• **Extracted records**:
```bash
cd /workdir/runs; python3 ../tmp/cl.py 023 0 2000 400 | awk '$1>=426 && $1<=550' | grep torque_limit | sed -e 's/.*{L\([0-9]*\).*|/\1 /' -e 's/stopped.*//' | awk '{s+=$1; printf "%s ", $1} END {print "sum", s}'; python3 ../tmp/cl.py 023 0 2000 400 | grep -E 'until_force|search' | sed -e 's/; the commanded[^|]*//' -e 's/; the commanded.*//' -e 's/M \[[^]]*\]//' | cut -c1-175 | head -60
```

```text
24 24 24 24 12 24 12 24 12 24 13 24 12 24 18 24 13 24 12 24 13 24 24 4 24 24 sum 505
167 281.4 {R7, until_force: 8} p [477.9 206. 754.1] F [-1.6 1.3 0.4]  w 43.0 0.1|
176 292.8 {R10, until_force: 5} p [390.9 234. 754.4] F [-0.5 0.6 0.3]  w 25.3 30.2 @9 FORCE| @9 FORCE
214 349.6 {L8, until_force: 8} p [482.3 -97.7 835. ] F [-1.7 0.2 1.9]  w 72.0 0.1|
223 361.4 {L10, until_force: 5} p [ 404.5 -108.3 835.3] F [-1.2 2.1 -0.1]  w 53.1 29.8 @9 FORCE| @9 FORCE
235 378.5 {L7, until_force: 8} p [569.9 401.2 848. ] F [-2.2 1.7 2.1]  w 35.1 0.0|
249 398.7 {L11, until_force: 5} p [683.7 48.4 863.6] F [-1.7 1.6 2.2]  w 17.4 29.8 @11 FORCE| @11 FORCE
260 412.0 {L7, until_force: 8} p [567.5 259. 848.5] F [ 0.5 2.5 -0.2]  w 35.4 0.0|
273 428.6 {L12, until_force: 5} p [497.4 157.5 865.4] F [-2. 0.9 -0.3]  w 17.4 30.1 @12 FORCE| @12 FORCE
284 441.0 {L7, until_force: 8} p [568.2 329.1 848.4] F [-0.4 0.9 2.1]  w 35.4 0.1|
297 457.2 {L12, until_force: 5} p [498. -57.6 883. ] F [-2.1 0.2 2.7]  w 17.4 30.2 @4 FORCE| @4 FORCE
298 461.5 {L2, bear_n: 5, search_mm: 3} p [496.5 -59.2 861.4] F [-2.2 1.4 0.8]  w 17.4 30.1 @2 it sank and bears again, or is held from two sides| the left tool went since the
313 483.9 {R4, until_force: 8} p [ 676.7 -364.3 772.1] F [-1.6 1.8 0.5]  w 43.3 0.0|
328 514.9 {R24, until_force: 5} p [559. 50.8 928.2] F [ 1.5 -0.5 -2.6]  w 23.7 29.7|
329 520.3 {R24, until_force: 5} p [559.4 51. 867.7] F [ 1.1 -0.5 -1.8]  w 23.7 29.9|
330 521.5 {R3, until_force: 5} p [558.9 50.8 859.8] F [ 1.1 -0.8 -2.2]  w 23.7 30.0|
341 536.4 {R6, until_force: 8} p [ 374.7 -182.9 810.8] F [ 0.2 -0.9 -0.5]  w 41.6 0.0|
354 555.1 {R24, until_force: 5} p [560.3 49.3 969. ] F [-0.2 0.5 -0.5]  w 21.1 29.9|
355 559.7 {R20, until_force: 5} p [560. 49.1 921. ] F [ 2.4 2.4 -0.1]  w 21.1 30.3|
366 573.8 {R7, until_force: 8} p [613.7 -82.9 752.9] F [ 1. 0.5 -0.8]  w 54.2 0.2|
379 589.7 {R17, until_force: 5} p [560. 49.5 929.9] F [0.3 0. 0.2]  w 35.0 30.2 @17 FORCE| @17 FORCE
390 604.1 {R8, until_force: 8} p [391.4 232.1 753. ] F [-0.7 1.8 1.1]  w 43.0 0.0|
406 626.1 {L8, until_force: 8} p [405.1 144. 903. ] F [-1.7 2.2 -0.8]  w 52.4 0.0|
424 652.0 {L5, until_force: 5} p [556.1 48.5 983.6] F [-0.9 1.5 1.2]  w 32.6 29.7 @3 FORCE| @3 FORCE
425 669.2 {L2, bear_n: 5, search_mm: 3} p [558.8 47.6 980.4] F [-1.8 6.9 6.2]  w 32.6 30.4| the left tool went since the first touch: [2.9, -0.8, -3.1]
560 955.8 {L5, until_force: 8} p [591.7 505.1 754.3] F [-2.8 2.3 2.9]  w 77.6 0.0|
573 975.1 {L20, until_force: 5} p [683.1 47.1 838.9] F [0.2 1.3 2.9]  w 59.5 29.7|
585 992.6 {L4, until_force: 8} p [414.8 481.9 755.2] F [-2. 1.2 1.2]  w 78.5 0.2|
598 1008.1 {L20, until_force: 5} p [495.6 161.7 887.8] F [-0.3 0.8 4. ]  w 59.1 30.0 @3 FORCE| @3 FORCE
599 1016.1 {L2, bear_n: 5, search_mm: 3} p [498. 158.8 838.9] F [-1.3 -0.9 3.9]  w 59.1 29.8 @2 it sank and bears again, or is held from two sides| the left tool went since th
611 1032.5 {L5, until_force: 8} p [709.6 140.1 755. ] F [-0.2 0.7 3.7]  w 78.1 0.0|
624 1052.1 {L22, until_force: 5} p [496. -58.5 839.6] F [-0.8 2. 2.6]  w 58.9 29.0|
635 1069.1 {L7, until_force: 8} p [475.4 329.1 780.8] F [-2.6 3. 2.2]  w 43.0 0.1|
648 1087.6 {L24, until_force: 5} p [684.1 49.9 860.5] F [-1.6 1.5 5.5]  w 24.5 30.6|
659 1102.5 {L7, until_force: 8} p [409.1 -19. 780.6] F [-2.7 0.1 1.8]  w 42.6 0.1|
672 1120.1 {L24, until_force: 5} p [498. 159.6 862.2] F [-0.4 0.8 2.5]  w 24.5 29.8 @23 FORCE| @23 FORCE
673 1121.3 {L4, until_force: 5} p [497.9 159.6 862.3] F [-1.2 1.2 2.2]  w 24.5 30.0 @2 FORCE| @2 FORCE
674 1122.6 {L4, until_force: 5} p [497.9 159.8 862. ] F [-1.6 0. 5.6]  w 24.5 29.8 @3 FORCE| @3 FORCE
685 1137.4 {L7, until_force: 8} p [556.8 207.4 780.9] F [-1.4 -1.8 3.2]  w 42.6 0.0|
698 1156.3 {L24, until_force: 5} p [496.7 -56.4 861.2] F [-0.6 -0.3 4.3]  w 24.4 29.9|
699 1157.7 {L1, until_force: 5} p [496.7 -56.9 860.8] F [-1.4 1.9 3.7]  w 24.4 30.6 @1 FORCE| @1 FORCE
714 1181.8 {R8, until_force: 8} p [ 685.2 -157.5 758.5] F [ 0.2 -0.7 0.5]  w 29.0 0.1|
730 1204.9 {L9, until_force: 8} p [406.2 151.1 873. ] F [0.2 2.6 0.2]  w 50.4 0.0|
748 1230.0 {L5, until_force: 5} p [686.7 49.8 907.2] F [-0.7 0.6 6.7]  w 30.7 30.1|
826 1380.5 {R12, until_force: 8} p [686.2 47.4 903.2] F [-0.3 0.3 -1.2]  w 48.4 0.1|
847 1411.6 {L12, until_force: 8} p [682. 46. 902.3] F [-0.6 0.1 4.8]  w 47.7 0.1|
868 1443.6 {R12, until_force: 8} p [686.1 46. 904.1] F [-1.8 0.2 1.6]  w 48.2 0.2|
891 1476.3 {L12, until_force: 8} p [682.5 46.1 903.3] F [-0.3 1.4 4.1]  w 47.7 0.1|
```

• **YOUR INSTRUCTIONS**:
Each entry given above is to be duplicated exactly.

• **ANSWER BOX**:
```bash
cd /workdir/runs; python3 ../tmp/cl.py 023 0 2000 400 | awk '$1>=426 && $1<=550' | grep torque_limit | sed -e 's/.*{L\([0-9]*\).*|/\1 /' -e 's/stopped.*//' | awk '{s+=$1; printf "%s ", $1} END {print "sum", s}'; python3 ../tmp/cl.py 023 0 2000 400 | grep -E 'until_force|search' | sed -e 's/; the commanded[^|]*//' -e 's/; the commanded.*//' -e 's/M \[[^]]*\]//' | cut -c1-175 | head -60
```

```text
24 24 24 24 12 24 12 24 12 24 13 24 12 24 18 24 13 24 12 24 13 24 24 4 24 24 sum 505
167 281.4 {R7, until_force: 8} p [477.9 206. 754.1] F [-1.6 1.3 0.4]  w 43.0 0.1|
176 292.8 {R10, until_force: 5} p [390.9 234. 754.4] F [-0.5 0.6 0.3]  w 25.3 30.2 @9 FORCE| @9 FORCE
214 349.6 {L8, until_force: 8} p [482.3 -97.7 835. ] F [-1.7 0.2 1.9]  w 72.0 0.1|
223 361.4 {L10, until_force: 5} p [ 404.5 -108.3 835.3] F [-1.2 2.1 -0.1]  w 53.1 29.8 @9 FORCE| @9 FORCE
235 378.5 {L7, until_force: 8} p [569.9 401.2 848. ] F [-2.2 1.7 2.1]  w 35.1 0.0|
249 398.7 {L11, until_force: 5} p [683.7 48.4 863.6] F [-1.7 1.6 2.2]  w 17.4 29.8 @11 FORCE| @11 FORCE
260 412.0 {L7, until_force: 8} p [567.5 259. 848.5] F [ 0.5 2.5 -0.2]  w 35.4 0.0|
273 428.6 {L12, until_force: 5} p [497.4 157.5 865.4] F [-2. 0.9 -0.3]  w 17.4 30.1 @12 FORCE| @12 FORCE
284 441.0 {L7, until_force: 8} p [568.2 329.1 848.4] F [-0.4 0.9 2.1]  w 35.4 0.1|
297 457.2 {L12, until_force: 5} p [498. -57.6 883. ] F [-2.1 0.2 2.7]  w 17.4 30.2 @4 FORCE| @4 FORCE
298 461.5 {L2, bear_n: 5, search_mm: 3} p [496.5 -59.2 861.4] F [-2.2 1.4 0.8]  w 17.4 30.1 @2 it sank and bears again, or is held from two sides| the left tool went since the
313 483.9 {R4, until_force: 8} p [ 676.7 -364.3 772.1] F [-1.6 1.8 0.5]  w 43.3 0.0|
328 514.9 {R24, until_force: 5} p [559. 50.8 928.2] F [ 1.5 -0.5 -2.6]  w 23.7 29.7|
329 520.3 {R24, until_force: 5} p [559.4 51. 867.7] F [ 1.1 -0.5 -1.8]  w 23.7 29.9|
330 521.5 {R3, until_force: 5} p [558.9 50.8 859.8] F [ 1.1 -0.8 -2.2]  w 23.7 30.0|
341 536.4 {R6, until_force: 8} p [ 374.7 -182.9 810.8] F [ 0.2 -0.9 -0.5]  w 41.6 0.0|
354 555.1 {R24, until_force: 5} p [560.3 49.3 969. ] F [-0.2 0.5 -0.5]  w 21.1 29.9|
355 559.7 {R20, until_force: 5} p [560. 49.1 921. ] F [ 2.4 2.4 -0.1]  w 21.1 30.3|
366 573.8 {R7, until_force: 8} p [613.7 -82.9 752.9] F [ 1. 0.5 -0.8]  w 54.2 0.2|
379 589.7 {R17, until_force: 5} p [560. 49.5 929.9] F [0.3 0. 0.2]  w 35.0 30.2 @17 FORCE| @17 FORCE
390 604.1 {R8, until_force: 8} p [391.4 232.1 753. ] F [-0.7 1.8 1.1]  w 43.0 0.0|
406 626.1 {L8, until_force: 8} p [405.1 144. 903. ] F [-1.7 2.2 -0.8]  w 52.4 0.0|
424 652.0 {L5, until_force: 5} p [556.1 48.5 983.6] F [-0.9 1.5 1.2]  w 32.6 29.7 @3 FORCE| @3 FORCE
425 669.2 {L2, bear_n: 5, search_mm: 3} p [558.8 47.6 980.4] F [-1.8 6.9 6.2]  w 32.6 30.4| the left tool went since the first touch: [2.9, -0.8, -3.1]
560 955.8 {L5, until_force: 8} p [591.7 505.1 754.3] F [-2.8 2.3 2.9]  w 77.6 0.0|
573 975.1 {L20, until_force: 5} p [683.1 47.1 838.9] F [0.2 1.3 2.9]  w 59.5 29.7|
585 992.6 {L4, until_force: 8} p [414.8 481.9 755.2] F [-2. 1.2 1.2]  w 78.5 0.2|
598 1008.1 {L20, until_force: 5} p [495.6 161.7 887.8] F [-0.3 0.8 4. ]  w 59.1 30.0 @3 FORCE| @3 FORCE
599 1016.1 {L2, bear_n: 5, search_mm: 3} p [498. 158.8 838.9] F [-1.3 -0.9 3.9]  w 59.1 29.8 @2 it sank and bears again, or is held from two sides| the left tool went since th
611 1032.5 {L5, until_force: 8} p [709.6 140.1 755. ] F [-0.2 0.7 3.7]  w 78.1 0.0|
624 1052.1 {L22, until_force: 5} p [496. -58.5 839.6] F [-0.8 2. 2.6]  w 58.9 29.0|
635 1069.1 {L7, until_force: 8} p [475.4 329.1 780.8] F [-2.6 3. 2.2]  w 43.0 0.1|
648 1087.6 {L24, until_force: 5} p [684.1 49.9 860.5] F [-1.6 1.5 5.5]  w 24.5 30.6|
659 1102.5 {L7, until_force: 8} p [409.1 -19. 780.6] F [-2.7 0.1 1.8]  w 42.6 0.1|
672 1120.1 {L24, until_force: 5} p [498. 159.6 862.2] F [-0.4 0.8 2.5]  w 24.5 29.8 @23 FORCE| @23 FORCE
673 1121.3 {L4, until_force: 5} p [497.9 159.6 862.3] F [-1.2 1.2 2.2]  w 24.5 30.0 @2 FORCE| @2 FORCE
674 1122.6 {L4, until_force: 5} p [497.9 159.8 862. ] F [-1.6 0. 5.6]  w 24.5 29.8 @3 FORCE| @3 FORCE
685 1137.4 {L7, until_force: 8} p [556.8 207.4 780.9] F [-1.4 -1.8 3.2]  w 42.6 0.0|
698 1156.3 {L24, until_force: 5} p [496.7 -56.4 861.2] F [-0.6 -0.3 4.3]  w 24.4 29.9|
699 1157.7 {L1, until_force: 5} p [496.7 -56.9 860.8] F [-1.4 1.9 3.7]  w 24.4 30.6 @1 FORCE| @1 FORCE
714 1181.8 {R8, until_force: 8} p [ 685.2 -157.5 758.5] F [ 0.2 -0.7 0.5]  w 29.0 0.1|
730 1204.9 {L9, until_force: 8} p [406.2 151.1 873. ] F [0.2 2.6 0.2]  w 50.4 0.0|
748 1230.0 {L5, until_force: 5} p [686.7 49.8 907.2] F [-0.7 0.6 6.7]  w 30.7 30.1|
826 1380.5 {R12, until_force: 8} p [686.2 47.4 903.2] F [-0.3 0.3 -1.2]  w 48.4 0.1|
847 1411.6 {L12, until_force: 8} p [682. 46. 902.3] F [-0.6 0.1 4.8]  w 47.7 0.1|
868 1443.6 {R12, until_force: 8} p [686.1 46. 904.1] F [-1.8 0.2 1.6]  w 48.2 0.2|
891 1476.3 {L12, until_force: 8} p [682.5 46.1 903.3] F [-0.3 1.4 4.1]  w 47.7 0.1|
```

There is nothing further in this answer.